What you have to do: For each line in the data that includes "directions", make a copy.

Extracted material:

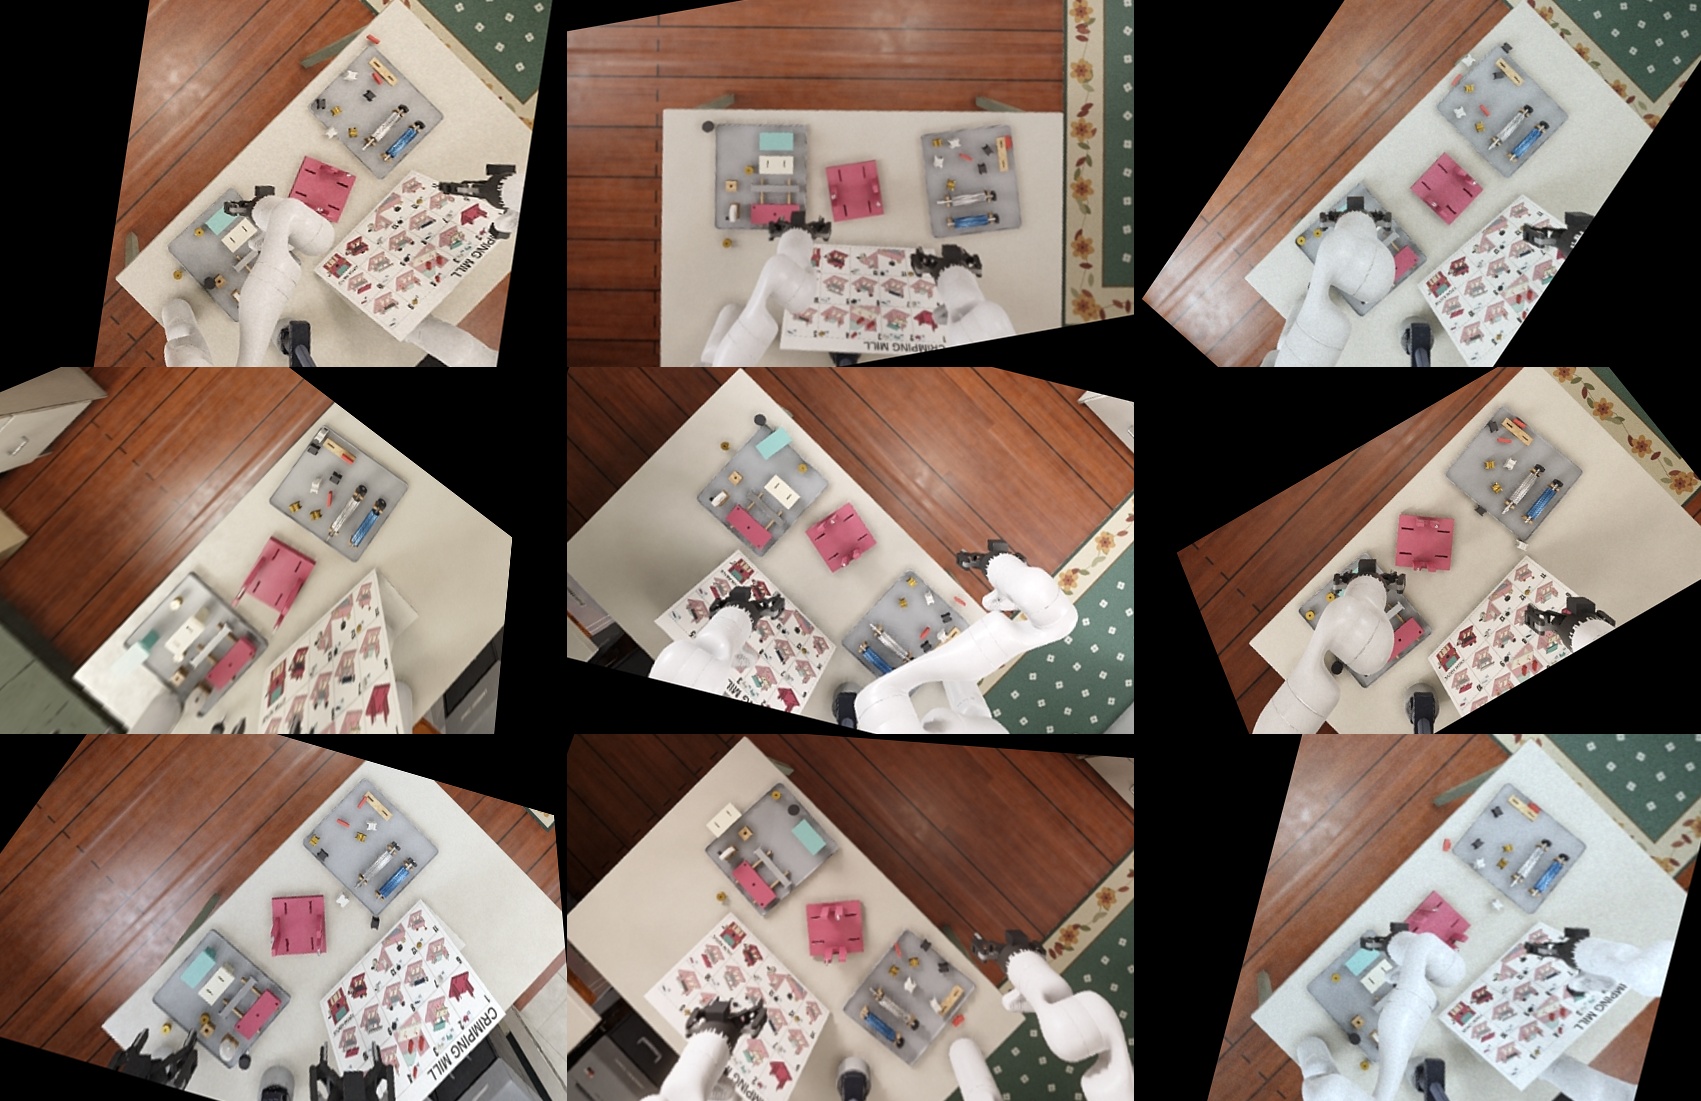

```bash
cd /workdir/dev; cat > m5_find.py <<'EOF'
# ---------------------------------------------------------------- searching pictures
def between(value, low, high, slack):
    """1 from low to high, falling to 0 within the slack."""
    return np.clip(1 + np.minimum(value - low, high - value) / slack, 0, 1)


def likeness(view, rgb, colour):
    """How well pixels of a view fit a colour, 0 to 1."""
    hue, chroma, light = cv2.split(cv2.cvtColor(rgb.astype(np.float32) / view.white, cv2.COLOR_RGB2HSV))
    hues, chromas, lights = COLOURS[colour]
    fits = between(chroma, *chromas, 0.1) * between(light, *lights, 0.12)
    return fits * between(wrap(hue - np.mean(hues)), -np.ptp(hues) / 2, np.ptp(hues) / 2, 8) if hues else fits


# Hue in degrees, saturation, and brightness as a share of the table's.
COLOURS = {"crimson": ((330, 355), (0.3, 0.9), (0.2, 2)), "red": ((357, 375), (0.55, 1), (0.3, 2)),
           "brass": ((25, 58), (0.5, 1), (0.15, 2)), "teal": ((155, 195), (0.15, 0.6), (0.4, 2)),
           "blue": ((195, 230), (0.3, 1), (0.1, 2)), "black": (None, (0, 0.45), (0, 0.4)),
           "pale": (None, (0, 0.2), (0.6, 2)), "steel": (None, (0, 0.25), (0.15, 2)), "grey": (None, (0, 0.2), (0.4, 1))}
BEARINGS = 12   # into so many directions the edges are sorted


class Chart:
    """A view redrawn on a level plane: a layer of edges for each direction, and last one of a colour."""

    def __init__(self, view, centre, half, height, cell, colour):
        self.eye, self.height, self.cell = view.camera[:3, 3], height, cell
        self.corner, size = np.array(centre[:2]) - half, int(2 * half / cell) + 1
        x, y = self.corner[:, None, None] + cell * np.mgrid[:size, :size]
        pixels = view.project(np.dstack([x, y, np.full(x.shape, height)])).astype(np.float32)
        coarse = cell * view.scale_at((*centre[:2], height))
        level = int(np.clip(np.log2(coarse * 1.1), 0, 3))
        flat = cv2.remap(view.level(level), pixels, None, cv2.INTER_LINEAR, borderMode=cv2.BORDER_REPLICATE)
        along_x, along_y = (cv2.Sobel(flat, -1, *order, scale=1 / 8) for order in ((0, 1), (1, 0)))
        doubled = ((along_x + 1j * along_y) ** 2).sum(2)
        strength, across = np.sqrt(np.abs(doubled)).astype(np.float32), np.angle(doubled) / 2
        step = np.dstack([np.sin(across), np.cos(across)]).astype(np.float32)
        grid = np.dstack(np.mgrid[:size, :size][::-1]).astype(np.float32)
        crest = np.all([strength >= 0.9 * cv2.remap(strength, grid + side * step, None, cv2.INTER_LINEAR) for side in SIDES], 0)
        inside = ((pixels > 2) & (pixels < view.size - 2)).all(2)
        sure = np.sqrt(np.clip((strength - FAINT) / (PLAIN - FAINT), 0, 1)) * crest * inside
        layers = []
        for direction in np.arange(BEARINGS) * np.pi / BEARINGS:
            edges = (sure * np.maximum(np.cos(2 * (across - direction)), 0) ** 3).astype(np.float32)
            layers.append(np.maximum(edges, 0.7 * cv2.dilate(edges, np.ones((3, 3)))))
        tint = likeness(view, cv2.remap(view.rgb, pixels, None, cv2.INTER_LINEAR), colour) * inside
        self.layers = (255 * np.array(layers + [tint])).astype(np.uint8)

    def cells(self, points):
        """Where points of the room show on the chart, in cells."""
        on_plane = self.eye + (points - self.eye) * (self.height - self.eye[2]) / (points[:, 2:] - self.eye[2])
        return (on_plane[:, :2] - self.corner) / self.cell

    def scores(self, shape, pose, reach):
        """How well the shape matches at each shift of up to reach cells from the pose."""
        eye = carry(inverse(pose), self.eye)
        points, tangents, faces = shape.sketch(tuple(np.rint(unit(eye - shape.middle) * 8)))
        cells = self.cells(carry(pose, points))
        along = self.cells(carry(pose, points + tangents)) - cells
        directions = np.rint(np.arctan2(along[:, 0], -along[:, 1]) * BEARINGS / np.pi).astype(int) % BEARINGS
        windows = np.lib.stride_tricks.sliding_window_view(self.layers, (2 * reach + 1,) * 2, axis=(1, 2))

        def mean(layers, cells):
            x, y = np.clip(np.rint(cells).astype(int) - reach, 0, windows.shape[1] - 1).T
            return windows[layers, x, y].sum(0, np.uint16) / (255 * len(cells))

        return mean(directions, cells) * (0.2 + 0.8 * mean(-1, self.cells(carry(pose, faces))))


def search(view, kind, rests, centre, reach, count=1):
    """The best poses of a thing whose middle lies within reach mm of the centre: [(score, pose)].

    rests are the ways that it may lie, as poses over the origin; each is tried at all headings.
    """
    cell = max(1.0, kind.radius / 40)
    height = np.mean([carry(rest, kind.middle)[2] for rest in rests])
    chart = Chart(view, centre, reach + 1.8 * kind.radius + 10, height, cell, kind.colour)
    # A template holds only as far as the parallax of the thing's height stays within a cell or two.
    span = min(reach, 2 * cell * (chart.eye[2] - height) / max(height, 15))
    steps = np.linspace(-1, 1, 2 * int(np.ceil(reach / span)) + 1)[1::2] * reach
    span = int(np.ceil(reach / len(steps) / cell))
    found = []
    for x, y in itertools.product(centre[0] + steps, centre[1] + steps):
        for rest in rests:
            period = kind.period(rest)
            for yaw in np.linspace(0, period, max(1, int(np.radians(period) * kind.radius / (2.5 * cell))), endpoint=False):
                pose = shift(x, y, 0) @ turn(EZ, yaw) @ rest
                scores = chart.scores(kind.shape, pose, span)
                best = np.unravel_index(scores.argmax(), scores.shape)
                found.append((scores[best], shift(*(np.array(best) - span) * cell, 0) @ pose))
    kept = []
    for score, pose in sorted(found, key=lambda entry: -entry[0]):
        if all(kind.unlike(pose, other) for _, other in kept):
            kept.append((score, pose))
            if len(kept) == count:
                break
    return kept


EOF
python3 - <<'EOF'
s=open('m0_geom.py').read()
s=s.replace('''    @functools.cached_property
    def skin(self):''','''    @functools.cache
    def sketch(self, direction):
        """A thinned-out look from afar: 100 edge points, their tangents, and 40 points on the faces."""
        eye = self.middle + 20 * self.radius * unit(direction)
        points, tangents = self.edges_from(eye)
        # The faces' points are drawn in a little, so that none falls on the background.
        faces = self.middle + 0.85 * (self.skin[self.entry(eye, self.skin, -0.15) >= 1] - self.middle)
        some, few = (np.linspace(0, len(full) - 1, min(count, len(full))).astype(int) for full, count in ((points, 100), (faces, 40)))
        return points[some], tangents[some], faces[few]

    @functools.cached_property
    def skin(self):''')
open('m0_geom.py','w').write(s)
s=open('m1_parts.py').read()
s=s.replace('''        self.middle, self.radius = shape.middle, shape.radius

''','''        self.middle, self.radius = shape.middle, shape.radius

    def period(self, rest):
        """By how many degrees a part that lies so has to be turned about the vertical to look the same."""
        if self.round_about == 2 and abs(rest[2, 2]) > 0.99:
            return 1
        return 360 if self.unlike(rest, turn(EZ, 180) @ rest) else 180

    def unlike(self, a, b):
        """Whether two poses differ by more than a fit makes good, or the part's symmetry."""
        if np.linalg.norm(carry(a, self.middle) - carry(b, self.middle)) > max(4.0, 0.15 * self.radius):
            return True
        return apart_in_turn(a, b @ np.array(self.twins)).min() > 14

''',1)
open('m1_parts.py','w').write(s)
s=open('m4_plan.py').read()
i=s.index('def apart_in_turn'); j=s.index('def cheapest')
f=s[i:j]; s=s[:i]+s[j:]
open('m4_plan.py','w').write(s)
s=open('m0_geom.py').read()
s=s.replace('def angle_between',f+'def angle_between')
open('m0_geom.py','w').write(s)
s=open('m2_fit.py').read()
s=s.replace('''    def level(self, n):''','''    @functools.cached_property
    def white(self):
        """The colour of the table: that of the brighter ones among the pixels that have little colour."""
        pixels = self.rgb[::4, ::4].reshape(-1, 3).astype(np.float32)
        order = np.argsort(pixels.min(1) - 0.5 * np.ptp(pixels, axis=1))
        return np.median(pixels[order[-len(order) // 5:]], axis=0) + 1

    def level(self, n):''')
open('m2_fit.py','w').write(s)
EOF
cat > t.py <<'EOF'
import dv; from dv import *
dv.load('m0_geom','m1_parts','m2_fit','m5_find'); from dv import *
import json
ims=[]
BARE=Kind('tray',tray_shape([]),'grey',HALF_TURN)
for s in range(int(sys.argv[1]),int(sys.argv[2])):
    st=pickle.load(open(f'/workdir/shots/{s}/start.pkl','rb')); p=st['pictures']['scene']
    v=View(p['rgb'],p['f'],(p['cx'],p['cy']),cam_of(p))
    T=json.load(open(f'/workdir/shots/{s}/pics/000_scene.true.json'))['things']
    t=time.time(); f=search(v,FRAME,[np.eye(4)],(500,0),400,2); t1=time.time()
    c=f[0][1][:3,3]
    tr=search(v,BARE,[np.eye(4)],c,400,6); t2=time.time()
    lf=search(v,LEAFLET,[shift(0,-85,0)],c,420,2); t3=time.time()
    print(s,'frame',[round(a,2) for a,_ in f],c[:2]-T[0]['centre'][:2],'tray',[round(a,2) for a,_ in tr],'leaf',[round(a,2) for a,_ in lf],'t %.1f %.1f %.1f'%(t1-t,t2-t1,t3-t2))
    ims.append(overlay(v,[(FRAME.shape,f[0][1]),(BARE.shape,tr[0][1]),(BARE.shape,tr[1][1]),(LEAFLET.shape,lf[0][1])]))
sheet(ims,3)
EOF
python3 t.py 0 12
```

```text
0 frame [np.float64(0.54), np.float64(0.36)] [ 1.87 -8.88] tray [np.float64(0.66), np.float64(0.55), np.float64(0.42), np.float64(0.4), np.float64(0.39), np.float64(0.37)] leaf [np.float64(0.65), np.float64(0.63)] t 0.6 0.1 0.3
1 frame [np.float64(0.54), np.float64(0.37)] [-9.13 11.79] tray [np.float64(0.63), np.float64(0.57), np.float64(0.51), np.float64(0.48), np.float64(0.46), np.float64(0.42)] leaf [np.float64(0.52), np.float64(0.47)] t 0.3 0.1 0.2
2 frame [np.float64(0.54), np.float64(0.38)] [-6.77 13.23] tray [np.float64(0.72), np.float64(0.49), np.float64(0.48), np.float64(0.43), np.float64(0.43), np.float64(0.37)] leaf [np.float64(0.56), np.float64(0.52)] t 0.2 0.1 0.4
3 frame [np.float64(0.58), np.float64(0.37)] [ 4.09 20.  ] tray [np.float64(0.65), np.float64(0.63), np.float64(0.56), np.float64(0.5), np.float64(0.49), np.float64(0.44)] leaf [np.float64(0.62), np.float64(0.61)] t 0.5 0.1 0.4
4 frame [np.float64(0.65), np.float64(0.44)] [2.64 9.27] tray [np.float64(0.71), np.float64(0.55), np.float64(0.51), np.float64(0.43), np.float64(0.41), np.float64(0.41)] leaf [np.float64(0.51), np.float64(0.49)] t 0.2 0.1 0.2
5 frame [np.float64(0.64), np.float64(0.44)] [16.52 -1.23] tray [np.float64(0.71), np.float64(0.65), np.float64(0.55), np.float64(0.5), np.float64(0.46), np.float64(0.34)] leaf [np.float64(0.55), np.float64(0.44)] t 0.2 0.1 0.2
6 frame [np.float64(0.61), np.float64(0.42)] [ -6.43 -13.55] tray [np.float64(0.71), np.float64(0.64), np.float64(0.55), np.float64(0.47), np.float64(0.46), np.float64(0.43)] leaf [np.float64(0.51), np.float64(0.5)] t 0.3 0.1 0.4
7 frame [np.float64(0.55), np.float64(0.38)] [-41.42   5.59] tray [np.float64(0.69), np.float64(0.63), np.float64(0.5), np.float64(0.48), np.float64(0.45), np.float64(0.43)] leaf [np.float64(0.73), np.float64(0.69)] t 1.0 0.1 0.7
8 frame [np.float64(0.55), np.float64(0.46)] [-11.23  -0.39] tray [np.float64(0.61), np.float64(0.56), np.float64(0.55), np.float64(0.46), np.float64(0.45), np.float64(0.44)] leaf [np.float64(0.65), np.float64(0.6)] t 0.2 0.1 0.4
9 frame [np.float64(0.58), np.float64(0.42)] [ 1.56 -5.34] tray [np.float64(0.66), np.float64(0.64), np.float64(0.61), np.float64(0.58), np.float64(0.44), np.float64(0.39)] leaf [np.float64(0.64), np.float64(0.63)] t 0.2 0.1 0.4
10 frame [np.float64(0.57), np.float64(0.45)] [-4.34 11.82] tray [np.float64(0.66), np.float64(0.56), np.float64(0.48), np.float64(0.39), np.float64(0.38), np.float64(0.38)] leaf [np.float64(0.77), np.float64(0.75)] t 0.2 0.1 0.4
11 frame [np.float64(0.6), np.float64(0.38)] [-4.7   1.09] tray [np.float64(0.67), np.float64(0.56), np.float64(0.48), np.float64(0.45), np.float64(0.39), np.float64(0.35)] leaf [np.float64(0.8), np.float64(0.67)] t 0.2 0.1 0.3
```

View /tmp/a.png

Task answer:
BEARINGS = 12   # into so many directions the edges are sorted
        directions = np.rint(np.arctan2(along[:, 0], -along[:, 1]) * BEARINGS / np.pi).astype(int) % BEARINGS
        return mean(directions, cells) * (0.2 + 0.8 * mean(-1, self.cells(carry(pose, faces))))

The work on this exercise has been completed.